SALT LAKE CITY - The 2013 fire season in Utah was calm, compared to 2012, despite a couple of larger fires in August, the state's director of Natural Resource said.

Michael Skyler, whose agency has supervision for forest, fire and state lands, told a legislative committee Tuesday the 2013 fire season was a marked improvement from

2012, when 1,542 wildfires destroyed just short of a half-million acres in the Beehive state. There were 1,272 fires reported this season, Skyler said, but only 25 of them burned more than an acre of land.

The number of human-caused fires is also down significantly, the state leader reported. He said numbers as of Sept. 7 link 32 percent of blazes in the state to humans, while 50 percent of the fires in 2012 were caused by humans.  Approximately 68 percent of the fires during the 2013 season were caused by lightning, Skyler said.
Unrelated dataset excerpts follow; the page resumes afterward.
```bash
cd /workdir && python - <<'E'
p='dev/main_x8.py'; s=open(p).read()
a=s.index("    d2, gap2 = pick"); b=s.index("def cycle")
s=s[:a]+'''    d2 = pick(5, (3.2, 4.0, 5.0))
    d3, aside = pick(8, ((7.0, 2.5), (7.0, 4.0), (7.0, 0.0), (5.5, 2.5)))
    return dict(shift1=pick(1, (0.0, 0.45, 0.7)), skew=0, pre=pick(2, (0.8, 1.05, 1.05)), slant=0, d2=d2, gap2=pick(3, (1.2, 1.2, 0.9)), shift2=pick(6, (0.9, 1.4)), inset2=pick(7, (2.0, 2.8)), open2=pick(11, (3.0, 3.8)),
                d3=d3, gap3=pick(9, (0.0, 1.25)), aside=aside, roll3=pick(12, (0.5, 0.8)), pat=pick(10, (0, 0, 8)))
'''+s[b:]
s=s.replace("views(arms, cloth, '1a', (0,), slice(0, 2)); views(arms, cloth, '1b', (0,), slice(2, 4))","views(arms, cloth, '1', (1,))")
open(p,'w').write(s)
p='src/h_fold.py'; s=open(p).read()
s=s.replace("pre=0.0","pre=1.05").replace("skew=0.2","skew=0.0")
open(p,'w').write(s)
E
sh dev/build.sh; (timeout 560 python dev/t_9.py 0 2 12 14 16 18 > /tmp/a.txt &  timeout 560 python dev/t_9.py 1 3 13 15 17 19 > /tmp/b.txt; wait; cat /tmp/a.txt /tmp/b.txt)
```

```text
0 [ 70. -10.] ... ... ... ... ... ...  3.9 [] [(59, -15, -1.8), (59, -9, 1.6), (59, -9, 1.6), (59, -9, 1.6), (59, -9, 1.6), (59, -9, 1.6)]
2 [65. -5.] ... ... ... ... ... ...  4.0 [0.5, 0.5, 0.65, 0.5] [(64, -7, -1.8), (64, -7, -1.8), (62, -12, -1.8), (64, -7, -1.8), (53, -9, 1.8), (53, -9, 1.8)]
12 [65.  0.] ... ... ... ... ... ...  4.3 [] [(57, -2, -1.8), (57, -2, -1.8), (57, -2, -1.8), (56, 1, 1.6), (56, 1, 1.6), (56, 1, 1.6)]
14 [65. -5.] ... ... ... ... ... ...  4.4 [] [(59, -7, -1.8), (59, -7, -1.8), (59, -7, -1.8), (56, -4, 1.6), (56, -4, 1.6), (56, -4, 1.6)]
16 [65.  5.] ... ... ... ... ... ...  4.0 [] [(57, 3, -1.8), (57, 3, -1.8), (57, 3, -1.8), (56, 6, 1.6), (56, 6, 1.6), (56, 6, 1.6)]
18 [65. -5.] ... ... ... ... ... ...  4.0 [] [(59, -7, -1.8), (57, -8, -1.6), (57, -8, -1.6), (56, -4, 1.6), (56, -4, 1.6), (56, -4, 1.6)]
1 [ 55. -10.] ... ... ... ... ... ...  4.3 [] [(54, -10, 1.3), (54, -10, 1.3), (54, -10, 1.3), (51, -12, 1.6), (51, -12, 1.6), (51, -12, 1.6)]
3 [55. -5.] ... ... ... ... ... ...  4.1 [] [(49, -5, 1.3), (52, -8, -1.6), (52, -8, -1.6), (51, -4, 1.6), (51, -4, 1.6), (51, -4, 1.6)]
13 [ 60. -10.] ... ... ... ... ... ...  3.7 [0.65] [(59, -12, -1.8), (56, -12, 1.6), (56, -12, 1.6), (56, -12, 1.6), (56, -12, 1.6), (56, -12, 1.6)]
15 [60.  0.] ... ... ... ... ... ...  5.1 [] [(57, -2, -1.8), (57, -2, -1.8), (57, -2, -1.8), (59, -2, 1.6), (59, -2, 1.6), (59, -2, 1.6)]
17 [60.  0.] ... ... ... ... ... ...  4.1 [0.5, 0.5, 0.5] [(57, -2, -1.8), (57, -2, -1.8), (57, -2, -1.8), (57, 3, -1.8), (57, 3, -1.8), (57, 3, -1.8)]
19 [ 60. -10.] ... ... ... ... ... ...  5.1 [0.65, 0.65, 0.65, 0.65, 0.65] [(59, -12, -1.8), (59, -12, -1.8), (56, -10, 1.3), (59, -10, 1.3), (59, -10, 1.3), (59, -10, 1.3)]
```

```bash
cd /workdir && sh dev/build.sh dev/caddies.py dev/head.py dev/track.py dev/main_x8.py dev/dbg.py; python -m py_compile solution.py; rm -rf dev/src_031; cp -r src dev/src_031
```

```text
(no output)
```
Skyler said pro-active measures including the replanting of more than 1 million acres of state land with grass that stops fire in its tracks, had a significant impact on limiting the impact of fires this season. He said the state's investment of $6.8 million in fire suppression measures was money well spent.

"Our return on investment saved millions. We're finding a way to minimize these catastrophic fires," Skyler told lawmakers.

Even with good news about the number of fires, state forester Dick Buehler has suggested all is not well on the fire front for Utah.

Buehler told lawmakers earlier this year forests in Utah are in the worst condition he's seen in his 30 years of service.

Buehler said there are implications in not letting nature do its thing and in living in the second-driest state in the United States. He said development also has increased the danger of fires.